Associate Professor of Anthropology and Afroamerican/African Studies
University of Michigan, Ann Arbor
Born in 1966 in Los Angeles;
Studied Anthropology at Yale University and Harvard University
Project
Postsocialist Poetics: Articulating Politics in the United Republic of Tanzania
The project explores how Tanzanians and Zanzibaris in the United Republic of Tanzania musically and poetically respond to the changes that have emerged with the unraveling of socialism. Tapping the vast repertoires of popularly produced, mass-mediated Swahili poetic arts from newspaper poetry to popular song, the project investigates how Tanzanians from many walks of life narrate and assess recent institutional and cultural shifts away from socialist policy and practice. These range from (1) memories and practices of communal labor to (2) the privatization of formerly state-owned resources; from (3) the privatization of property rights in land to (4) monuments and memorials in socialist/postsocialist landscapes and ideoscapes; from (5) new commodity flows and retraction of government services to (6) the reconfiguring of national and international political alliances.Music and/or poetry frames each topic since it is through these aesthetic forms that ordinary citizens regularly engage and challenge government rhetoric and projects. Through poetic discourse - sung or in print - Tanzanians and Zanzibaris lay persuasive claim to rights that they either formerly held or that were promised to them with the advent of liberalization, but that remain largely unfulfilled. Their hopes for themselves, their families, their futures, and their nation emerge strongly in data spanning song lyrics and newspaper poetry, formal and informal interviews, household surveys, ethnographic participant-observation, analysis of government documents, textual analysis of media productions (newspaper, television, video/film, radio, and internet), and insights gained from extensive fieldwork in Zanzibar and mainland Tanzania since the early 1990s. The study thus interweaves in equal measure analysis of policy, practice and populist poetics.
Recommended Reading
Askew, Kelly. Performing the Nation: Swahili Music and Cultural Politics in Tanzania. Chicago and London: University of Chicago Press, 2002.

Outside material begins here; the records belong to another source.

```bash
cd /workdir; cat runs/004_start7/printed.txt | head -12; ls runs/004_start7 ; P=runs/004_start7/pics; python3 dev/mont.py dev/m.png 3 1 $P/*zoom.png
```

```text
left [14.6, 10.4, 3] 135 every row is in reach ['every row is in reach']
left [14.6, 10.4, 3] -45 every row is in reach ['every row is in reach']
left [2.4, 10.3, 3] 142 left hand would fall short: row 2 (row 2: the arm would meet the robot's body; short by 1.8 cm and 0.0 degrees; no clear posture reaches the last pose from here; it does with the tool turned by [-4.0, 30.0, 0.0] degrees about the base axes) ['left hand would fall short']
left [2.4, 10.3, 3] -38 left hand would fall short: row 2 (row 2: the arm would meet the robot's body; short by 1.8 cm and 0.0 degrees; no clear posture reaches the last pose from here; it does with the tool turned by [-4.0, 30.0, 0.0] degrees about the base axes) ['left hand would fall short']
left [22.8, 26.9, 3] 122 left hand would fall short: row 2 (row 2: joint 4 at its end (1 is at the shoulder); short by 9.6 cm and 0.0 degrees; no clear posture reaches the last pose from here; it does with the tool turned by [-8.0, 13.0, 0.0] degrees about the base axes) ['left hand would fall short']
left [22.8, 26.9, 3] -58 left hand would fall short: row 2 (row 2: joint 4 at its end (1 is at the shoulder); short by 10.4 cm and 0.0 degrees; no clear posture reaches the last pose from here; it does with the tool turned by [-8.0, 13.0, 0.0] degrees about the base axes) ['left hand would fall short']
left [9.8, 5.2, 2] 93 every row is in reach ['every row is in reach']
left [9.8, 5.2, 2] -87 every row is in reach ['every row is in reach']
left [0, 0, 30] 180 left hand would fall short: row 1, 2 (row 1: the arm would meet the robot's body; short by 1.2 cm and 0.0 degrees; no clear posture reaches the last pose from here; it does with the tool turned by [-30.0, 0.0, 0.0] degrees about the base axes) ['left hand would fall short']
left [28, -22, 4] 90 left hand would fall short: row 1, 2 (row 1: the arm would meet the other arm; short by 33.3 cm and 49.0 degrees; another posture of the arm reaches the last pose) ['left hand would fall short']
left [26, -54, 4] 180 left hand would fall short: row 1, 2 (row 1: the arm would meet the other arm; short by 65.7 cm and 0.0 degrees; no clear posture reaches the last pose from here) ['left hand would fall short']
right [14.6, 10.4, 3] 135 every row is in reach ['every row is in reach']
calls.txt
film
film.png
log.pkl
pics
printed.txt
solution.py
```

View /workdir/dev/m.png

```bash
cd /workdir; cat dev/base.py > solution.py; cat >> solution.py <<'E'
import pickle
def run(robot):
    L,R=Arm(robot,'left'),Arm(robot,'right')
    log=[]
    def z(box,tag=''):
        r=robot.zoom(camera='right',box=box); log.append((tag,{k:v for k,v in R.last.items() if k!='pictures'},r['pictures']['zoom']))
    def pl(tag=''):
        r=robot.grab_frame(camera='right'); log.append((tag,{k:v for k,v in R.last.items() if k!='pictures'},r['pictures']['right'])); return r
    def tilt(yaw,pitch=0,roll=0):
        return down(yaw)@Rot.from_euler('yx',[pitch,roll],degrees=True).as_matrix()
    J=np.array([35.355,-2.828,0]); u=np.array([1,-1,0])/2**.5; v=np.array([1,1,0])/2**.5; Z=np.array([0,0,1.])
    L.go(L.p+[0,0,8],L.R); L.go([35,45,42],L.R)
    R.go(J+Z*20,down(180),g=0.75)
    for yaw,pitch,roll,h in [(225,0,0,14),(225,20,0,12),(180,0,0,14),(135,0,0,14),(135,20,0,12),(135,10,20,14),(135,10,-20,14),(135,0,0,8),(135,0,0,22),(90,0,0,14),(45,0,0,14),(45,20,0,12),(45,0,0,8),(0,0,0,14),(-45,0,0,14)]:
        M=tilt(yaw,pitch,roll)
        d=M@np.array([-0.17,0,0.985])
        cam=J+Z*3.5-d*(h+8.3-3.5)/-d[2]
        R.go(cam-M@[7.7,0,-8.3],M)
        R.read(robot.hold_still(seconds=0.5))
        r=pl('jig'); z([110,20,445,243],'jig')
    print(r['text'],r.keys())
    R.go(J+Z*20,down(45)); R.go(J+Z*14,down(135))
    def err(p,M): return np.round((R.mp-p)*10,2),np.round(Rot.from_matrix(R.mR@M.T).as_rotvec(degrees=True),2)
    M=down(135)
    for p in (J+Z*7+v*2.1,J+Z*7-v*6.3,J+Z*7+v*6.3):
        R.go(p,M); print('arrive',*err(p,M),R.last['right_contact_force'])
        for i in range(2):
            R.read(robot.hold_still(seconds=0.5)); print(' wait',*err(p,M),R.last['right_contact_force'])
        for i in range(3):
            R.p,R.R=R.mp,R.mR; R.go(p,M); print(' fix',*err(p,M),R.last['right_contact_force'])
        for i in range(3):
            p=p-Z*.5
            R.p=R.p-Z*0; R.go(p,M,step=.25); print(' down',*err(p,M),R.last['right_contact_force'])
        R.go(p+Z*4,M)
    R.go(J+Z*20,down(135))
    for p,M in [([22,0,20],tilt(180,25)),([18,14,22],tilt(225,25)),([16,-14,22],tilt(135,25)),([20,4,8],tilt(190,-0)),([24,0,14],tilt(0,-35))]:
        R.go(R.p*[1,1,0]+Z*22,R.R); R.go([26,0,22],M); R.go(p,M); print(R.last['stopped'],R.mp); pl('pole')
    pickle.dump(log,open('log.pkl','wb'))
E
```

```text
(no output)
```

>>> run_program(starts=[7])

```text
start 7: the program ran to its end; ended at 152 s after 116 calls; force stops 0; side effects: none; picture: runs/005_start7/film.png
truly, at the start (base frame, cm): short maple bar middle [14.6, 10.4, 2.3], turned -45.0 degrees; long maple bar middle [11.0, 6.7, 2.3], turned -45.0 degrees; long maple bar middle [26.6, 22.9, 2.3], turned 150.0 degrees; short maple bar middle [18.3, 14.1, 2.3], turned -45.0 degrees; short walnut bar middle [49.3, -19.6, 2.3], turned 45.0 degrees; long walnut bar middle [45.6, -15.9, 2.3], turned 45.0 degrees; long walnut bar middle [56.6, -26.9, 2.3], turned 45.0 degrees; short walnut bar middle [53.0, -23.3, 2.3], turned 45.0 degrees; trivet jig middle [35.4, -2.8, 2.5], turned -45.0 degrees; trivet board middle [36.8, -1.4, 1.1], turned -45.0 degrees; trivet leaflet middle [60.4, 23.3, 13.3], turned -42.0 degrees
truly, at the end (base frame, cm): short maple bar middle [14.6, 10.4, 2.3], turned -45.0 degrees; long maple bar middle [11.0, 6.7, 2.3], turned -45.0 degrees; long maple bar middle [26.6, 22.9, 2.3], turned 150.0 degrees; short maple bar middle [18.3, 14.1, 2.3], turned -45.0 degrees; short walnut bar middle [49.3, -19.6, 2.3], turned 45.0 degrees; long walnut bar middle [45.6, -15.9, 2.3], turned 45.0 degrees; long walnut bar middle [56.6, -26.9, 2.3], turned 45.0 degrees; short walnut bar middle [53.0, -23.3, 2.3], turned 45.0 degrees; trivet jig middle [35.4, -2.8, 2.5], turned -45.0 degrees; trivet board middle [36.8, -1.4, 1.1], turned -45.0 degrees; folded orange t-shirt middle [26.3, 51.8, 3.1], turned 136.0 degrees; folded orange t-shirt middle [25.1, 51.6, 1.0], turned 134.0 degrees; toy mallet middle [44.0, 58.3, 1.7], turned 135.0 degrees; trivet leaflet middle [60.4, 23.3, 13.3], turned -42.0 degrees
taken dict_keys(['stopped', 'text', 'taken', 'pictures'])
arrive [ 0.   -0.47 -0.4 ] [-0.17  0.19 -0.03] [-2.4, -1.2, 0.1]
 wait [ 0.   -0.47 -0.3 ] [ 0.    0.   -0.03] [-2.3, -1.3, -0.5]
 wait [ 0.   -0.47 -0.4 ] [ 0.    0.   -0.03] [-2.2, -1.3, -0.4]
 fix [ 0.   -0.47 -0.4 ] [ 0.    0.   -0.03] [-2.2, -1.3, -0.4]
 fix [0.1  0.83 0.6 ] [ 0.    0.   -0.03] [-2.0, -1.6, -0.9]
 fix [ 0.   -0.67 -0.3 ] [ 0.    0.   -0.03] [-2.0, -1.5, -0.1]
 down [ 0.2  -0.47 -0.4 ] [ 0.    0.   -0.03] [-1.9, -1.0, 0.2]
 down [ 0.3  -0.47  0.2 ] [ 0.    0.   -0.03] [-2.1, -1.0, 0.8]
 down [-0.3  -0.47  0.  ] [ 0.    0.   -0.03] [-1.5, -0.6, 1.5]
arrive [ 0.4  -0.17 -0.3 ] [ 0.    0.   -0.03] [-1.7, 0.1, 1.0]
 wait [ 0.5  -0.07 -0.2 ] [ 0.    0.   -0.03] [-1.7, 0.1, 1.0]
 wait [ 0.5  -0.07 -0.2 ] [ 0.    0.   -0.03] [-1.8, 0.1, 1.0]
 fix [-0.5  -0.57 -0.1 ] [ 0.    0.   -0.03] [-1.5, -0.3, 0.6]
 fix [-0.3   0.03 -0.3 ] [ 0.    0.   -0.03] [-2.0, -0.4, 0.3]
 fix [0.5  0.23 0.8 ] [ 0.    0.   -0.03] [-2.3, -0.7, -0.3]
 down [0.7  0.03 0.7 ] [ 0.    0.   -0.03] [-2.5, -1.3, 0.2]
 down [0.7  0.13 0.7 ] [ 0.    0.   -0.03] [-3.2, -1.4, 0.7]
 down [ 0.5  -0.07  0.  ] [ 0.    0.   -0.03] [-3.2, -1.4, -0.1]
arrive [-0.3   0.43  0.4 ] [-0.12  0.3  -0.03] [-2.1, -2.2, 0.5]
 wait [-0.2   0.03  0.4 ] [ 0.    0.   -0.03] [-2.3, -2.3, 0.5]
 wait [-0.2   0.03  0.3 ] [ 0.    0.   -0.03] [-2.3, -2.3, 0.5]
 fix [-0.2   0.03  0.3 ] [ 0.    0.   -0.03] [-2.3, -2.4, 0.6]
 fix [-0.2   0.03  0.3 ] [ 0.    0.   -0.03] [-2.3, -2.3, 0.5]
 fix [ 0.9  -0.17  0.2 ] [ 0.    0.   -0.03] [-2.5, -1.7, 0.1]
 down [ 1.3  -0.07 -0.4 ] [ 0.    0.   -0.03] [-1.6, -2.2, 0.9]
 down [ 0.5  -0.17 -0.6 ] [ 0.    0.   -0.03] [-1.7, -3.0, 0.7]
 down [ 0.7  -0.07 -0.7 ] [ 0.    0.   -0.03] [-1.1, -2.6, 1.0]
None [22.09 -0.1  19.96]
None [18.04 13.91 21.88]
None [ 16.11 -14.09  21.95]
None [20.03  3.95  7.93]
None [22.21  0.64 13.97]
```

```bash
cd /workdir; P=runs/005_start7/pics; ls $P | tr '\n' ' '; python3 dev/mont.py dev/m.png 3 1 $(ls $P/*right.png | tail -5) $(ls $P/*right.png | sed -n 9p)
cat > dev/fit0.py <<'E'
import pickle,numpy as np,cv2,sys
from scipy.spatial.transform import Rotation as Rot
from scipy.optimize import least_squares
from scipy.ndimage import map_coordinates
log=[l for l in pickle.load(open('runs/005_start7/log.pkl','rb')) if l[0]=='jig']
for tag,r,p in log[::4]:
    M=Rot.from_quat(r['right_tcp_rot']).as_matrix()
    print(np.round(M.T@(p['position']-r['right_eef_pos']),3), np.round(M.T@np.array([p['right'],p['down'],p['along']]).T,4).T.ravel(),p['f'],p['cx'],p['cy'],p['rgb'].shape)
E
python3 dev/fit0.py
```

- (with M. Anne Pitcher). "African Socialisms and Postsocialisms." Africa: Journal of the International African Institute 76, 1 (2006): 1-14.
- "Sung and Unsung: Musical Reflections on Postsocialist Tanzania." Africa: Journal of the International African Institute 76, 1 (2006): 15-43.
Colloquium, 09.04.2013
Mirror or Hammer? Conscience or Catalyst? Articulating Politics in Post-Socialist Tanzania
"Art is not a mirror held up to reality but a hammer with which to shape it."
(Brecht? Mayakovsky? Trotsky? Marx?)
Western intellectuals have long debated the entanglement of art and politics. Two sites frequented in our colloquium discussions are especially noted for philosophizing the chiastic "art of politics and politics of art": Ancient Greece, with Plato's and Aristotle's arguments over the danger poets pose to political systems; and 18th-20th century Germany, from the apolitical aesthetics of Kant, to Horkheimer and Adorno's critiques of depoliticized capitalist art, to the radical socialist art of Brecht. How to harness the powers of art to enhance perception and enable discernment (mirror-effects), and to imagine alternatives, change minds and incite action (hammer-effects) are oft-posed questions. Though equally rich in answers, non-Western scholars are rarely included in this exchange of ideas. Okot p'Bitek (Ugandan poet), Nawal El Saadawi (Egyptian novelist), and Ngugi wa Thiong'o (Kenyan novelist/playwright) also theorize the nature, value and potency of art, challenging elite-fostered arts of hegemony and championing a revolutionary aesthetic that articulates injustices, social inequalities and state abuses (mirror-effect), and envisions alternatives, makes claims, demands change (hammer-effect). Said Ngugi, "When people ask me, why are you interested in politics, I always answer, because I am an artist.... I am not in art because of politics; I am in politics because of my artistic calling."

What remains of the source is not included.